Hueppe promoted a völkisch type of racial hygiene in which Aryans and Jews were considered separate races. He advocated Arnold Rikli's light and air baths as well as physical exercise.

==Criticism of vegetarianism==

Hueppe opposed vegetarianism and characterized German vegetarians as "feminized men" who degenerated the Aryan race. He argued that "Powerful Aryan elites" risked degeneration if they turned away from the omnivorous diet that had made their bodies and nation strong. Hueppe stated that the earliest humans were meat eaters and that modern humans survive best on an omnivorous diet because a vegetarian diet is excessive in carbohydrates and lacks in protein.

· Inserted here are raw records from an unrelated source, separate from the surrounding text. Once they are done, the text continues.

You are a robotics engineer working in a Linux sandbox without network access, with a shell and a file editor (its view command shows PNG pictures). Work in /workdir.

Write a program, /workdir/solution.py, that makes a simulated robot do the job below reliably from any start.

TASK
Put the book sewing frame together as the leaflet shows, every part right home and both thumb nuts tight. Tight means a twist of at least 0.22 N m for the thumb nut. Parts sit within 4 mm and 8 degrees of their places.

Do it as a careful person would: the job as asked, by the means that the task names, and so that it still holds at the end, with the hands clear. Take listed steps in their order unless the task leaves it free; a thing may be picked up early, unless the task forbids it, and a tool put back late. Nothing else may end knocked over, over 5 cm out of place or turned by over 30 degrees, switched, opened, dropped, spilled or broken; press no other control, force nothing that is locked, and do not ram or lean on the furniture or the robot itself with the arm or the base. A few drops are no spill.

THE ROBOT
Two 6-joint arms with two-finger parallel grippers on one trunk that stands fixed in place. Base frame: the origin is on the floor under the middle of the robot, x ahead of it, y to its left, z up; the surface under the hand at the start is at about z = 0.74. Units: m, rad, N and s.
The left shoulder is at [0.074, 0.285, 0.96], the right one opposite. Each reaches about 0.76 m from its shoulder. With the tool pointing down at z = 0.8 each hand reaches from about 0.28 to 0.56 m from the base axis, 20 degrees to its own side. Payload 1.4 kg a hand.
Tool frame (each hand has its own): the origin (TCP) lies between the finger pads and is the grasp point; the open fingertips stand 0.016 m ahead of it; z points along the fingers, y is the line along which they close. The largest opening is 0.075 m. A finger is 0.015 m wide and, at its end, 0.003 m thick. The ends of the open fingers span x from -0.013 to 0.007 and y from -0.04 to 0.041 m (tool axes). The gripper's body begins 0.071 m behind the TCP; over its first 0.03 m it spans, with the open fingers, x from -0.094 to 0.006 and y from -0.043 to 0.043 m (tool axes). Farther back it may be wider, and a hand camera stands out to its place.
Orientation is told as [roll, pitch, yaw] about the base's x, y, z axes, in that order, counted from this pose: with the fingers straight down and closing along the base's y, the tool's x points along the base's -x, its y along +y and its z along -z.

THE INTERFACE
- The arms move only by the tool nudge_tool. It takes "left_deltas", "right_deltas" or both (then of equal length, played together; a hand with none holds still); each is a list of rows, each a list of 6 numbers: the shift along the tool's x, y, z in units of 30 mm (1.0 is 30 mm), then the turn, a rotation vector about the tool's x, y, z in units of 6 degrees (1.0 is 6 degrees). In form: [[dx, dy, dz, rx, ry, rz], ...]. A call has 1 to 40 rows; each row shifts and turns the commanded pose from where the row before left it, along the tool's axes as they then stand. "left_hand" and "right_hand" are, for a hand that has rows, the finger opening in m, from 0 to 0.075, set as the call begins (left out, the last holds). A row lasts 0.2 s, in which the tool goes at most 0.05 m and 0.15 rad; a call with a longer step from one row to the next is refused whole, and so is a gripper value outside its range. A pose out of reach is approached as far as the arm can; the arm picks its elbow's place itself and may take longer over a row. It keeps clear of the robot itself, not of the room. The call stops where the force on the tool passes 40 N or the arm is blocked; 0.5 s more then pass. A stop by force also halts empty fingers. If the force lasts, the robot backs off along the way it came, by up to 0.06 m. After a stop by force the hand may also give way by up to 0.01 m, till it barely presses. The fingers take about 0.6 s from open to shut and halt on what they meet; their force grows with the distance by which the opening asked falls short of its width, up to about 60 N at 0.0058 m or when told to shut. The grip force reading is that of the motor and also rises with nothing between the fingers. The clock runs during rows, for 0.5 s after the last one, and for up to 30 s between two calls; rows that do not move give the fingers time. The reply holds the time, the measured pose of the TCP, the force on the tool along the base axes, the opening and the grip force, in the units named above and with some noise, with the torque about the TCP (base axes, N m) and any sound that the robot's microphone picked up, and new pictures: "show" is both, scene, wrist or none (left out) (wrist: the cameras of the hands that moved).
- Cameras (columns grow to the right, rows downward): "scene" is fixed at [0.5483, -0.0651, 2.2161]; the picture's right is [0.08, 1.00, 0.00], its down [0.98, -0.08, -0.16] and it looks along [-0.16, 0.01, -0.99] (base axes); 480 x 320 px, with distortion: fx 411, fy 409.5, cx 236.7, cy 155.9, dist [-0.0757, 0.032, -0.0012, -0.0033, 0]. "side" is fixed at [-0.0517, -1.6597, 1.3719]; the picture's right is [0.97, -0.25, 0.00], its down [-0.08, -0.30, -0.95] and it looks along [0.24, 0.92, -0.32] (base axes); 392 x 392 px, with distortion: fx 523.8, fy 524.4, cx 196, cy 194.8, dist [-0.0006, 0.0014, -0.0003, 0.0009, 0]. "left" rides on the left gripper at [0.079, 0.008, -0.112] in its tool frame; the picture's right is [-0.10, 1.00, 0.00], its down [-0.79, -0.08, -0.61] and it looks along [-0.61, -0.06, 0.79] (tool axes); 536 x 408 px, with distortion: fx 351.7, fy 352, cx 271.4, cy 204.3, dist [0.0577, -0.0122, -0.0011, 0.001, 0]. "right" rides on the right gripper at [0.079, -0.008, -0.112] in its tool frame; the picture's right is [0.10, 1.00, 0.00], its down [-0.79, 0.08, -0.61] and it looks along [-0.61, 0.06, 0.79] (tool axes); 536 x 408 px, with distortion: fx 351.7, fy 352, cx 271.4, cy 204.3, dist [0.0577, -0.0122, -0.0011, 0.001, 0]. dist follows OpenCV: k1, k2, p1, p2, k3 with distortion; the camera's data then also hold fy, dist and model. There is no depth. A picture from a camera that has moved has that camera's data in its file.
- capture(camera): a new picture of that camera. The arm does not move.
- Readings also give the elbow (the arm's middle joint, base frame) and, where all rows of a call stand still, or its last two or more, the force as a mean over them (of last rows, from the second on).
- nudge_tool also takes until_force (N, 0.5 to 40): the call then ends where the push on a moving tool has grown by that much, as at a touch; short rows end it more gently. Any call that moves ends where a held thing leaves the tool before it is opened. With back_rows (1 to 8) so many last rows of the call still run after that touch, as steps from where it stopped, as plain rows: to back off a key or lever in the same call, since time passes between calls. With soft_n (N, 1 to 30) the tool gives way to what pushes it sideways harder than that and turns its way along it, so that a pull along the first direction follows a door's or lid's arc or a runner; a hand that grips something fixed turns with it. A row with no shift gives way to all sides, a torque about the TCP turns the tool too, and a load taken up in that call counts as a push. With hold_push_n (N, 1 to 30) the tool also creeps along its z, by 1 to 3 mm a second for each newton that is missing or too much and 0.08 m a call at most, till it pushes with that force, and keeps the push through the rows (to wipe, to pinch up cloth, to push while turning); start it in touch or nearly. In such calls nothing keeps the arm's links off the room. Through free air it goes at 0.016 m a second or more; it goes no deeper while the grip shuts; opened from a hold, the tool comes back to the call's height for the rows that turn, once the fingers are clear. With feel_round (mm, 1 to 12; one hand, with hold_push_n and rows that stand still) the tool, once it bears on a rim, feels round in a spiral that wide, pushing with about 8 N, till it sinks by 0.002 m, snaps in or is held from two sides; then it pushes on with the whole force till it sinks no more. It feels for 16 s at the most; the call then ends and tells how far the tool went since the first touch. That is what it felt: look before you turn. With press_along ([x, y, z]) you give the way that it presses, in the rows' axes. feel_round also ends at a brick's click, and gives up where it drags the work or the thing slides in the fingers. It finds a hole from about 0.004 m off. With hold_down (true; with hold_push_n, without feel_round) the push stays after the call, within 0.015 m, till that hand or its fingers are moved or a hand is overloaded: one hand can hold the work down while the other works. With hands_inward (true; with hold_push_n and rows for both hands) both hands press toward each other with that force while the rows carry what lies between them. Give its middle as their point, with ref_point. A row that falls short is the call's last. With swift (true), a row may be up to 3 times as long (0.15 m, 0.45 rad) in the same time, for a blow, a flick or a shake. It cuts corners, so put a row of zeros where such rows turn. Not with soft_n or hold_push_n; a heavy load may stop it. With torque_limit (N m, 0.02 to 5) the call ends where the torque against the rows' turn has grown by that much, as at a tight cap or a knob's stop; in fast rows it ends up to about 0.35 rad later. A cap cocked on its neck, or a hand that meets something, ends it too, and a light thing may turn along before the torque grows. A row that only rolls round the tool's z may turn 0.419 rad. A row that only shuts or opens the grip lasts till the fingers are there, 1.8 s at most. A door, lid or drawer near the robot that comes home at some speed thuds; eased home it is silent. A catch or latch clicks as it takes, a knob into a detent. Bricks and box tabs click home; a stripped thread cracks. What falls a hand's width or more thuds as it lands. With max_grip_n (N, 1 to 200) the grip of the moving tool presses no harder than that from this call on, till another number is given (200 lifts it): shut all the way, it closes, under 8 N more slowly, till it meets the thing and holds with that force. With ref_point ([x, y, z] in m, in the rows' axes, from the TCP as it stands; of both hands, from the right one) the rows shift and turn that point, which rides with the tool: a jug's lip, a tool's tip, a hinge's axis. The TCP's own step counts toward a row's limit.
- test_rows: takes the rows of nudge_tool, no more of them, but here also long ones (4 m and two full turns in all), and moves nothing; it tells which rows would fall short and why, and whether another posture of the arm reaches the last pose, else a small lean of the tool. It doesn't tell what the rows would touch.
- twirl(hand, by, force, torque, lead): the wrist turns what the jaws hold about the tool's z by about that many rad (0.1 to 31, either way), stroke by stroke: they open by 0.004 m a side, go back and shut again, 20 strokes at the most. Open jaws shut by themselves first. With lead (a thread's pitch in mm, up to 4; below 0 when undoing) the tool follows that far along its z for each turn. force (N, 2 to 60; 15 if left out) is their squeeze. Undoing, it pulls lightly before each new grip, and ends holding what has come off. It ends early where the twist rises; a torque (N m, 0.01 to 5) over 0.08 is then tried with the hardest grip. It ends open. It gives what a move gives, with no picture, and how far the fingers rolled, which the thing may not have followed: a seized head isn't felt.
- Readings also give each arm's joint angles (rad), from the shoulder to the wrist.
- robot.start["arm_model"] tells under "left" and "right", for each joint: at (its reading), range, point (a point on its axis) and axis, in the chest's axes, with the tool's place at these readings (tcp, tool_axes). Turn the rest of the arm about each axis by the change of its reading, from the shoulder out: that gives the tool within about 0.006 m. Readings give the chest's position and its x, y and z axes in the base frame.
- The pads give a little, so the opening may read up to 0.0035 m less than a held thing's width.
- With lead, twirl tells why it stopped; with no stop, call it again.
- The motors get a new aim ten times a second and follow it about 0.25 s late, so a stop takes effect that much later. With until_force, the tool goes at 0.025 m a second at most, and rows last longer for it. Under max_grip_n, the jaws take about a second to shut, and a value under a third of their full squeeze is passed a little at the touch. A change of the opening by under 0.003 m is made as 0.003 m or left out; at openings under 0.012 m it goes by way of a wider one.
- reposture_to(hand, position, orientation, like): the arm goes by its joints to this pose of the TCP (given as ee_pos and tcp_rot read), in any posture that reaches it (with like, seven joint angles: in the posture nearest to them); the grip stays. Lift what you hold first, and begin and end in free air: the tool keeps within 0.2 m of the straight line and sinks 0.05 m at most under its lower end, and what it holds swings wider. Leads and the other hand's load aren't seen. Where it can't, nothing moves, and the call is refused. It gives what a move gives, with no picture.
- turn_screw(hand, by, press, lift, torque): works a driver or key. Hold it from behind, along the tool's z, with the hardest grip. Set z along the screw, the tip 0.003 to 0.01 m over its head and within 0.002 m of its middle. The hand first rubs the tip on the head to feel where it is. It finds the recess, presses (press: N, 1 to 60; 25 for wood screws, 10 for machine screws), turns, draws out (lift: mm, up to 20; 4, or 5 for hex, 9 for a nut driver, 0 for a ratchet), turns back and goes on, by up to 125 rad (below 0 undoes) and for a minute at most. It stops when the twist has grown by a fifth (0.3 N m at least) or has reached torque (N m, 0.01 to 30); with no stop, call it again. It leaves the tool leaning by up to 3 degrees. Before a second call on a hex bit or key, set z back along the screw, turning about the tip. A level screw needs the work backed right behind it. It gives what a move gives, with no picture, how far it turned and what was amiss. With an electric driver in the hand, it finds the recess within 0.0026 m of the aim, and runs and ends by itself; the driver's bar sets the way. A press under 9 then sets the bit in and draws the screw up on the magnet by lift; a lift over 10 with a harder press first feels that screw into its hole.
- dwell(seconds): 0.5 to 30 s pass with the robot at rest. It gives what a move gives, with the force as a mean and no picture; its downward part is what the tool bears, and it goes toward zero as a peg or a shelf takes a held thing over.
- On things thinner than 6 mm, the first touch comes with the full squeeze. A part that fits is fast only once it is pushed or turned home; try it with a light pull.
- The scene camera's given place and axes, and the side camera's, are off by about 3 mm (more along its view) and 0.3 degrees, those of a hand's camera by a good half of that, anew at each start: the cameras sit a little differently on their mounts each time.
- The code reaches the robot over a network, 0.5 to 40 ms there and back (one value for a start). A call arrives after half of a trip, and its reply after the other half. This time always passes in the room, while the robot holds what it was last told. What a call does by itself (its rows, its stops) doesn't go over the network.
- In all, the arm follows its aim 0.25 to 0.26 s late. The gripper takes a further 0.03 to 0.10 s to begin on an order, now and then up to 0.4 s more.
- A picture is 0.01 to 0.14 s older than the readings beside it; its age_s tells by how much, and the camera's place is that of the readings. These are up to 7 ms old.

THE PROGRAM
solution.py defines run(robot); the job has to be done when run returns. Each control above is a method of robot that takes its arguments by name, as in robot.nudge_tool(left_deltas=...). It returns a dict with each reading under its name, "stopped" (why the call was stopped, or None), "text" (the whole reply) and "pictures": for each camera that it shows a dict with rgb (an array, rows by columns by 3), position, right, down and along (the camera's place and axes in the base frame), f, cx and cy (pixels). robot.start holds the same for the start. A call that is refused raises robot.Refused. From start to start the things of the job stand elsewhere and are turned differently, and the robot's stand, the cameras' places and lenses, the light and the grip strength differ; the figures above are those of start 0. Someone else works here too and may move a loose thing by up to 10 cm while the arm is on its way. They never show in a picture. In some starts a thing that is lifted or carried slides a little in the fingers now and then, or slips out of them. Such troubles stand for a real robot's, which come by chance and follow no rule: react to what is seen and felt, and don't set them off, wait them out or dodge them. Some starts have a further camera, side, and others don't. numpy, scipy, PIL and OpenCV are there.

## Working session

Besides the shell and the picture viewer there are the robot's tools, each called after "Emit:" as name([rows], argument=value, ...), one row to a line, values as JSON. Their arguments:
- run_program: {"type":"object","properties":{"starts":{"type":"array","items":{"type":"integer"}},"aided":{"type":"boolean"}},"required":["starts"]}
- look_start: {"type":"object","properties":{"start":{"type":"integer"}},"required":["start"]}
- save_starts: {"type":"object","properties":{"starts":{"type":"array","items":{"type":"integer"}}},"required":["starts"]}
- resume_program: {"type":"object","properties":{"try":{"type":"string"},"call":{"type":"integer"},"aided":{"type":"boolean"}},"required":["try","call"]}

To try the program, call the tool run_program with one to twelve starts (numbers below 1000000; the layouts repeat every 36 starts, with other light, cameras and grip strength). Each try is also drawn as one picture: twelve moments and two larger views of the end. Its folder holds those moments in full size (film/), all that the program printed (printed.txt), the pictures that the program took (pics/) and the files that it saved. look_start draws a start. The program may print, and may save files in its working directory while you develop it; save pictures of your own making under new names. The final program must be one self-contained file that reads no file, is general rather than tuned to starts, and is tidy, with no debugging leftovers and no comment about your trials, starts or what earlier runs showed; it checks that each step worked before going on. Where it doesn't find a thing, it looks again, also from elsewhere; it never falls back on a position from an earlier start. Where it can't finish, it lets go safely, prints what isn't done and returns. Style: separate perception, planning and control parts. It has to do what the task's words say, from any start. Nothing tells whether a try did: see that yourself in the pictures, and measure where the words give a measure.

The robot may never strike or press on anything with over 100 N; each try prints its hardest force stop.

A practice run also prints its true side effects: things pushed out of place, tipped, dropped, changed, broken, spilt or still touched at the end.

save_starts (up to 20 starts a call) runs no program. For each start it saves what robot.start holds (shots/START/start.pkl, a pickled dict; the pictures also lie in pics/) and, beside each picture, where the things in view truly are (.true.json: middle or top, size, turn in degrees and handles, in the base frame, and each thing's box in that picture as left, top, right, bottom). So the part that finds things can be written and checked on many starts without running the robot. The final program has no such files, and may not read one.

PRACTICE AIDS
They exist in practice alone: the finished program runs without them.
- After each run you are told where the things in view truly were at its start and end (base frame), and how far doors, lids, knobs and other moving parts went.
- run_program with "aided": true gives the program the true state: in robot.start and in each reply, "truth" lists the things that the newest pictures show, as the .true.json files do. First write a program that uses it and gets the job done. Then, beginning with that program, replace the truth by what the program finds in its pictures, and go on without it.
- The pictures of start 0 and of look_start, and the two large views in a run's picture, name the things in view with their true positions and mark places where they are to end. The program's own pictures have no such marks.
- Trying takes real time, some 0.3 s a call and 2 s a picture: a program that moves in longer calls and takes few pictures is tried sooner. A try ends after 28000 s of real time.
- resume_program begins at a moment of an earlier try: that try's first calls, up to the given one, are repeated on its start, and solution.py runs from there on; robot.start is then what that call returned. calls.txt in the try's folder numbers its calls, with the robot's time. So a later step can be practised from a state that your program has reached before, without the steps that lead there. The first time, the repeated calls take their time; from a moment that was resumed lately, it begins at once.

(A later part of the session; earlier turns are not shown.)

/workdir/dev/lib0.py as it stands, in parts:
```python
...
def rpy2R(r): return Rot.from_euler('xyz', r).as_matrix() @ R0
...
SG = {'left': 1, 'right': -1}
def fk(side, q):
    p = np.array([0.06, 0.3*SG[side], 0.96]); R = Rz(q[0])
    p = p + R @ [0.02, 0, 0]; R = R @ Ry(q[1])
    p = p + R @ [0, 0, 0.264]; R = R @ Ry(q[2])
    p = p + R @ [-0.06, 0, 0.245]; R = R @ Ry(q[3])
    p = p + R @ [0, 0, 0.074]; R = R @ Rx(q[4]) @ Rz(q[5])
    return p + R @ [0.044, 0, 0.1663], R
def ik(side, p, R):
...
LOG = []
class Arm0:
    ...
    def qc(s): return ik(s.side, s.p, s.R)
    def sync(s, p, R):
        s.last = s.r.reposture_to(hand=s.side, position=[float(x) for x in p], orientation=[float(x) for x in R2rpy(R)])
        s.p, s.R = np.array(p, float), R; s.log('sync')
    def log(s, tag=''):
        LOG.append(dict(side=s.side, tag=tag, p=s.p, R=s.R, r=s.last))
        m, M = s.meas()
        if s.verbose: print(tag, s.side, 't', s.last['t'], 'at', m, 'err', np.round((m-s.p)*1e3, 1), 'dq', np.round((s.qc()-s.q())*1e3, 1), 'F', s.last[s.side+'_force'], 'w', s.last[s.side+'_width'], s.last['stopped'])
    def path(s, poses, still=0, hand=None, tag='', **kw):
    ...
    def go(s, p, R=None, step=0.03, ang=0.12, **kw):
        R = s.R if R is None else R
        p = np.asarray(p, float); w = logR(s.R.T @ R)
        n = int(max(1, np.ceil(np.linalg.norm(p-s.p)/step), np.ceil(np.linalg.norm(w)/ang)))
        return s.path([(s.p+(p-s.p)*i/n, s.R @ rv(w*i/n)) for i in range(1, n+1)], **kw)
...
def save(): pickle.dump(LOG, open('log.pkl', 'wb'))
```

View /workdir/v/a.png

He described vegetarians as the "victims of an unnatural mode of existence".

== Publications ==
His book on bacterial research, Die methoden der bakterien-forschung, was later translated into English and published in 1886 with the title "The methods of bacteriological investigation". Other noted efforts by Hueppe include:
- Naturwissenschaftliche Einführung in der Bakteriologie, 1896 – Natural sciences introduction to bacteriology.
- Der moderne Vegetarianismus 1900 – Modern vegetarianism.
- Hygiene der Körperübungen, 1922 – Hygiene associated with physical exercise.